Finding a Scene among the Corporate and the Damned
“D.C. is full of people, believe it or not, who dream of beauty.”
William Diana is a 23-year-old writer currently living in Washington D.C. He graduated from the University of Virginia, where he studied Sociolinguistic Anthropology. He writes The Hermit Speaks.
Sometime in early November, one of the editors of The New Critic suggested I seek out and write about a youth literary scene for their publication. All my life, I’ve almost only written fiction, but I read enough Hunter S. Thompson as a teenager to give me lasting brain damage, a condition that scientists will probably later understand to be a kind of CTE purely caused by the works of Hunter S. Thompson (might I suggest, CTE-HST). Because of this unfortunate and chronic condition, I decided to write a gonzo piece. I thought about it: Youth literary scene? Where? Who? Why? Living in D.C., I had a couple ideas for scenes to write about, but I liked the people involved enough to not want to satirize them, and, above all, I wanted to satirize someone. People like blood. The writer’s closest analogue would, upon some consideration, be the gladiator. I asked around with my friends and my contacts in the local writing scene. Someone suggested infiltrating the young Republican crowds and writing an exposé. Imagine the title: ARLINGTON VIRGINIA IS DECADENT AND DEPRAVED, or NAVY YARD DELENDA EST, or something like that. That sounded fun, but after digging deeper, I couldn’t find any events happening soon enough for publication. Thanksgiving was coming, and apparently that meant even evil must rest. But, more importantly, I realized I basically only liked writing about myself. So, what to do?

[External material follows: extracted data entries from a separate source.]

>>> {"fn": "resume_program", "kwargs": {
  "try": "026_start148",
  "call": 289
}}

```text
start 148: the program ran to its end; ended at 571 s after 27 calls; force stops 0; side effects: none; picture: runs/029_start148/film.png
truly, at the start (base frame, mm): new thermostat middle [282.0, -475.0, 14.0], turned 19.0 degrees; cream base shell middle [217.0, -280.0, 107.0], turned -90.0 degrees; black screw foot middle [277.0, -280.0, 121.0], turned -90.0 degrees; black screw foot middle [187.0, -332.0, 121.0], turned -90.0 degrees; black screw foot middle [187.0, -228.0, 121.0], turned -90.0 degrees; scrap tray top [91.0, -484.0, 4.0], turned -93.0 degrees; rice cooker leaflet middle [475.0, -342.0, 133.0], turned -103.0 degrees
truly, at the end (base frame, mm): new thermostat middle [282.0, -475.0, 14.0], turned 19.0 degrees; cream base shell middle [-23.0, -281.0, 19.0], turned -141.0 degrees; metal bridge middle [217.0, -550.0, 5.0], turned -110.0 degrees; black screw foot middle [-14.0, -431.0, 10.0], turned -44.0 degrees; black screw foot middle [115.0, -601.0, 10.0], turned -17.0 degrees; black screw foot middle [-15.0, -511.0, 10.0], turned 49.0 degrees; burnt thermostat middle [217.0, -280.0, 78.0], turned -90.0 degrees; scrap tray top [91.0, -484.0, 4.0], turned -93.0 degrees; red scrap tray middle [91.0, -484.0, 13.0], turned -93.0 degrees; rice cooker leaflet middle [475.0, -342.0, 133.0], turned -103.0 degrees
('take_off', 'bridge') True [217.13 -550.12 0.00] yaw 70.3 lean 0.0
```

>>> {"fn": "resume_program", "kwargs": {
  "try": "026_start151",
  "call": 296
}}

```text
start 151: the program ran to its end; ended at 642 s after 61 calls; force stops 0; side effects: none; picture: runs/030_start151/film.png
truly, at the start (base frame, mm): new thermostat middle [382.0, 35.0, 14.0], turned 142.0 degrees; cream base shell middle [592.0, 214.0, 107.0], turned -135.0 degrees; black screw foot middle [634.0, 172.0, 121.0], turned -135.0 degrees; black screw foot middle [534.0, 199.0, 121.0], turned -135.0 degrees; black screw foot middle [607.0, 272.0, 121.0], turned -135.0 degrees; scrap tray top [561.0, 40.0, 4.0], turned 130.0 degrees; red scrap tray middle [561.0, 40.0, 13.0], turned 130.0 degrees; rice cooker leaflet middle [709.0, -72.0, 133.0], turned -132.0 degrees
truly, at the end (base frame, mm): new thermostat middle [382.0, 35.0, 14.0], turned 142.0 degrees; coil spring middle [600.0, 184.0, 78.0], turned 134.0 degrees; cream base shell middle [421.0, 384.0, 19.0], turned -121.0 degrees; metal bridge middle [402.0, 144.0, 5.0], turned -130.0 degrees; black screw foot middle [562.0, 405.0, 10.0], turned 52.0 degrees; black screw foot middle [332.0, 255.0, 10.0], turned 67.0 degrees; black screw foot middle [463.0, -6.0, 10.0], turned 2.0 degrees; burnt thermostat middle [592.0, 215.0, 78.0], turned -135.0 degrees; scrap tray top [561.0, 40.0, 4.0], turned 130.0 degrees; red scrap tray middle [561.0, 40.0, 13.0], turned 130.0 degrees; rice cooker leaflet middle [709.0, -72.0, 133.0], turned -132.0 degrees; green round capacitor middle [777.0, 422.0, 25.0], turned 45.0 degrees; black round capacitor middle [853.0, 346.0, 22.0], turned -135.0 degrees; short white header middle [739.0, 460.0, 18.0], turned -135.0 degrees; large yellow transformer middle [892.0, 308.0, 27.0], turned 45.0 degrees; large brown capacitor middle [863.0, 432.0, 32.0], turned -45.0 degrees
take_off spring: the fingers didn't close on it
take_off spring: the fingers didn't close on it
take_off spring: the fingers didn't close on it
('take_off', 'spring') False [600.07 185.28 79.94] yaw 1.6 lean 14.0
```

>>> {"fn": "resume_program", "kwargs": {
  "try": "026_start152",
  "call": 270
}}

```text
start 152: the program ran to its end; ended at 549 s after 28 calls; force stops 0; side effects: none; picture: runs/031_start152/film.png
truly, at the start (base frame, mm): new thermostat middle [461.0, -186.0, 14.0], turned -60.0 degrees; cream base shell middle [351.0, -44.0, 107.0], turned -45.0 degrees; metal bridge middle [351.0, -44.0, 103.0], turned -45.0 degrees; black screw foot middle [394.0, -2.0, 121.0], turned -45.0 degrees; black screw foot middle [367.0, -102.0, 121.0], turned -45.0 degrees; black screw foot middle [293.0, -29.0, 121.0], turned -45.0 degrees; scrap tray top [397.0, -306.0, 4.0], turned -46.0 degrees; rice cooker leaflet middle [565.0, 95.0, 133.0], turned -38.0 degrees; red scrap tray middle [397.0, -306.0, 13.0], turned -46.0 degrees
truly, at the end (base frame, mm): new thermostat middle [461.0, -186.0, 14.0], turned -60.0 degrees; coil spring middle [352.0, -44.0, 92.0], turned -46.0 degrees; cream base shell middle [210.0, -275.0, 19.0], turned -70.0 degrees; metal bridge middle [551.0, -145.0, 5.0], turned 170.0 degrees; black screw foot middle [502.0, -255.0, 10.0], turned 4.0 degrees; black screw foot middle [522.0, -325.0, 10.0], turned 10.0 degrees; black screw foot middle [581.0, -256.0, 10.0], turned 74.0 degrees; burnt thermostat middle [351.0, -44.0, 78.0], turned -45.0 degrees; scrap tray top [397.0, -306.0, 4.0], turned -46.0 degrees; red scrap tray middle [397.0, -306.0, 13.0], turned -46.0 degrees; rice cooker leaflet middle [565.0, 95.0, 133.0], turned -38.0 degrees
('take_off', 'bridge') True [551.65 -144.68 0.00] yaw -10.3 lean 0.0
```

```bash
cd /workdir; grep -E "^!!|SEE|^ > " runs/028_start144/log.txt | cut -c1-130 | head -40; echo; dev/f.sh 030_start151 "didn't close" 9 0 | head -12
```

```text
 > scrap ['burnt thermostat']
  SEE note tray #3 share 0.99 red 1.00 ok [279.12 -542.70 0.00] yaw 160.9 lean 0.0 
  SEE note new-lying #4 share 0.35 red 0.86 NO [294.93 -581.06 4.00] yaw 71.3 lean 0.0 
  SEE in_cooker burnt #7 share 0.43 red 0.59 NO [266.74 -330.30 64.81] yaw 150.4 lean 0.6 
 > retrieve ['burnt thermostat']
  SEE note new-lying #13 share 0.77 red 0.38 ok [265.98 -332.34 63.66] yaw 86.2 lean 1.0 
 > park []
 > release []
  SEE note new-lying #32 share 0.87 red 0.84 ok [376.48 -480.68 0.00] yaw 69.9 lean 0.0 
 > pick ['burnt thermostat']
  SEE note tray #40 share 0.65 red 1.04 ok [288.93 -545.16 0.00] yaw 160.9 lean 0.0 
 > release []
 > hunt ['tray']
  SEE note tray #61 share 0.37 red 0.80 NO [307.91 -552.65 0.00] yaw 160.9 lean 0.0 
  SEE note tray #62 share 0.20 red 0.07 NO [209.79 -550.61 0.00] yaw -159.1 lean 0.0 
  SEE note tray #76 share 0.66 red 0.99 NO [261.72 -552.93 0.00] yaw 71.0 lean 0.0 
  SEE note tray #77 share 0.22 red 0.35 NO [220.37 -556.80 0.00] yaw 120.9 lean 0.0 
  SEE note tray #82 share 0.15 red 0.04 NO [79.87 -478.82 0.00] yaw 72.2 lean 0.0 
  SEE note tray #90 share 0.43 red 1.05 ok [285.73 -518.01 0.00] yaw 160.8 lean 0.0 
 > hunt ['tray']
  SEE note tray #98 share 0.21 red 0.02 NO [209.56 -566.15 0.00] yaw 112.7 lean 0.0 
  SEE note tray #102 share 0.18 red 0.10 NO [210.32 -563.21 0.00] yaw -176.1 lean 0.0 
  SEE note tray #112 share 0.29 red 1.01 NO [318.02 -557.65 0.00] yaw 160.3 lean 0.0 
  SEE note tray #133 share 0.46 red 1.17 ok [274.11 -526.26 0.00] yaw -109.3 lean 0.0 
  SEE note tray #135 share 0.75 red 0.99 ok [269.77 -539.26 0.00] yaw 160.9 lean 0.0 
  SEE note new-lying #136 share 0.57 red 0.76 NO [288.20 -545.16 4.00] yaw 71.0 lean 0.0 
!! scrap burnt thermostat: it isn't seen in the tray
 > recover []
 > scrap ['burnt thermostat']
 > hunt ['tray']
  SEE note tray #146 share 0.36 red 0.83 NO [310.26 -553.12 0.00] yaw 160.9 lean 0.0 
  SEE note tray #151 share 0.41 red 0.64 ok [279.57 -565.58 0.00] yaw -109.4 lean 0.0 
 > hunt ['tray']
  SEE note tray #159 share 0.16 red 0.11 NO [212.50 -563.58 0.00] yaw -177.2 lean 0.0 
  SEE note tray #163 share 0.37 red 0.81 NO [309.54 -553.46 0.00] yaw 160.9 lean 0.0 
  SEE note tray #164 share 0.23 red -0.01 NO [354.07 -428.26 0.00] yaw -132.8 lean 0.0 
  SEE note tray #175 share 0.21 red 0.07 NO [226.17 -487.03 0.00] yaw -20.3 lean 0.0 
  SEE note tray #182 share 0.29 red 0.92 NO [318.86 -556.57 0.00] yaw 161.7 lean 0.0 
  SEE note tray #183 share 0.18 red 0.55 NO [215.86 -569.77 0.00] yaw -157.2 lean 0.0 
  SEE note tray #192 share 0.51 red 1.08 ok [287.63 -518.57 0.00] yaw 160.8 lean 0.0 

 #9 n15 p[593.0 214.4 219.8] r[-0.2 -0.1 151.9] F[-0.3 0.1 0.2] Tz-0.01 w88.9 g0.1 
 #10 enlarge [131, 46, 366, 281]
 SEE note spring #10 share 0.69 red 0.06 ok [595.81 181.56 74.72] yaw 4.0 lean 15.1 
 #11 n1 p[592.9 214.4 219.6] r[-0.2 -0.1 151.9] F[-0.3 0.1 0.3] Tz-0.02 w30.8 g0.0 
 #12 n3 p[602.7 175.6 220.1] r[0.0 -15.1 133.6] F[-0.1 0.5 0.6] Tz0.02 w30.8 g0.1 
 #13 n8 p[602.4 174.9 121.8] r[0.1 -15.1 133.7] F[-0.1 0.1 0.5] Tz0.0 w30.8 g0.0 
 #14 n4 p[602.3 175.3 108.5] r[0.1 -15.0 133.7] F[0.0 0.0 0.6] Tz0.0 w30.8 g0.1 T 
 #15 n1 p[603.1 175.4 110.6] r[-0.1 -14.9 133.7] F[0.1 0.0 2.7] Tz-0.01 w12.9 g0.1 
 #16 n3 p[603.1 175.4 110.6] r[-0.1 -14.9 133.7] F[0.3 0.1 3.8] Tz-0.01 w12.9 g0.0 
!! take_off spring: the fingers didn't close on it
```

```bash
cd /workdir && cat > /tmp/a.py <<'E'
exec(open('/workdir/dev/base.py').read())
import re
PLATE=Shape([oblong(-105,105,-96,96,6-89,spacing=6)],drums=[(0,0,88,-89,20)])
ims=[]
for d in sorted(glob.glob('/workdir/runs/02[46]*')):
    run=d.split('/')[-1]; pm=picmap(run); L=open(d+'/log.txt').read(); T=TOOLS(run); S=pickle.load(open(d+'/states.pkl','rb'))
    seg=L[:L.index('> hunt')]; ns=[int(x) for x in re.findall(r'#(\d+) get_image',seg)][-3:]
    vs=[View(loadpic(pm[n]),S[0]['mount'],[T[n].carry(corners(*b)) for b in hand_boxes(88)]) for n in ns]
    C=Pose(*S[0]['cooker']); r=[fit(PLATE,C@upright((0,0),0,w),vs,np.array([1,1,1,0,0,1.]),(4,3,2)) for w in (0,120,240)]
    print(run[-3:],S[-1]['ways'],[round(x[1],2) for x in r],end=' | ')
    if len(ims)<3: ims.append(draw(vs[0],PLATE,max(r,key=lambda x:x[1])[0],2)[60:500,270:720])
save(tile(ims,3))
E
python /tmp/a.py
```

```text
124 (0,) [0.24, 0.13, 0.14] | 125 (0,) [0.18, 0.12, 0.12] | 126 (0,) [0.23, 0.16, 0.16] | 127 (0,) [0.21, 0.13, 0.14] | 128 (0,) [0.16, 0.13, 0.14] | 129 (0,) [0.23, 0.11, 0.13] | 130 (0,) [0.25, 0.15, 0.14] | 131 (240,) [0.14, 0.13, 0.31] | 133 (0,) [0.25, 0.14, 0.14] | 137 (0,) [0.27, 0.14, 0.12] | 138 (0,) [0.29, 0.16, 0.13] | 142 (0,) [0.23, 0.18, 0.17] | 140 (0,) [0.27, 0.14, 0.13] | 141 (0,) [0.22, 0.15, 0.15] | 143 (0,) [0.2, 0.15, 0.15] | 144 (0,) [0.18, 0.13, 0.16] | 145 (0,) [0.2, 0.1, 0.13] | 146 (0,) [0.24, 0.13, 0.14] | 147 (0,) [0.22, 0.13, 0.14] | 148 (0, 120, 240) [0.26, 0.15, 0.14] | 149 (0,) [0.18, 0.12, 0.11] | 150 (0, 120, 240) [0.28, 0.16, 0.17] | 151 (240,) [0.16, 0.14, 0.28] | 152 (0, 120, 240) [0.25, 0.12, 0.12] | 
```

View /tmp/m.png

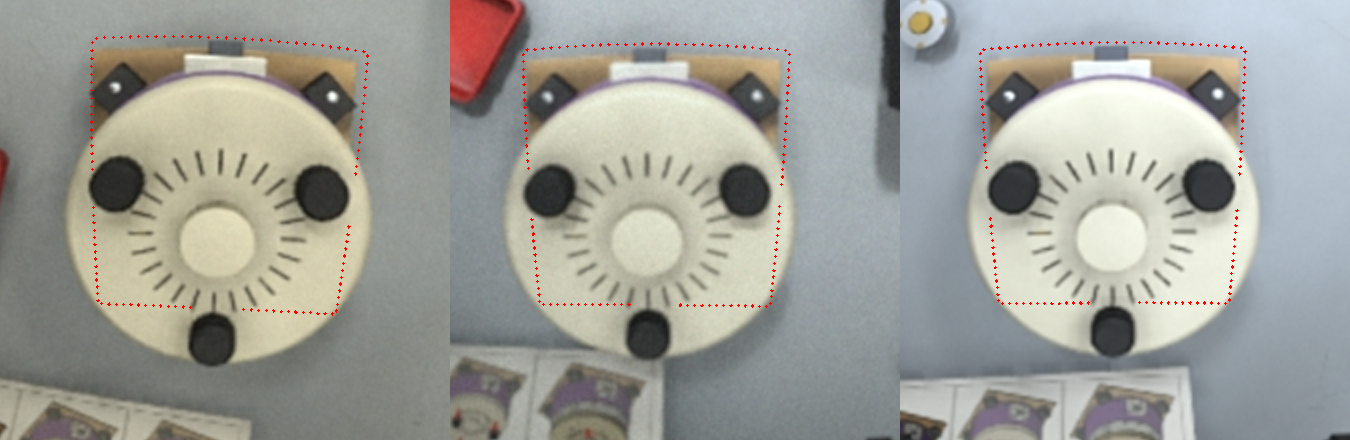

On a dreary November evening, I happened to get drinks with another young writer at an Adams Morgan bar. After the third or fourth beer, I brought up an idea that I’d always joked about but never followed through with: what if you and I started a cabal? What if we assembled a squad of our creative young friends and created our own scene? I didn’t really expect to follow through with it. It was the sort of thing I liked to joke about. In college, if you fed me enough beer and talked to me about any kind of literature, I would inevitably suggest some form of secret society through which to engage in all kinds of literary misadventures. It made for fun conversation, but nothing more than that.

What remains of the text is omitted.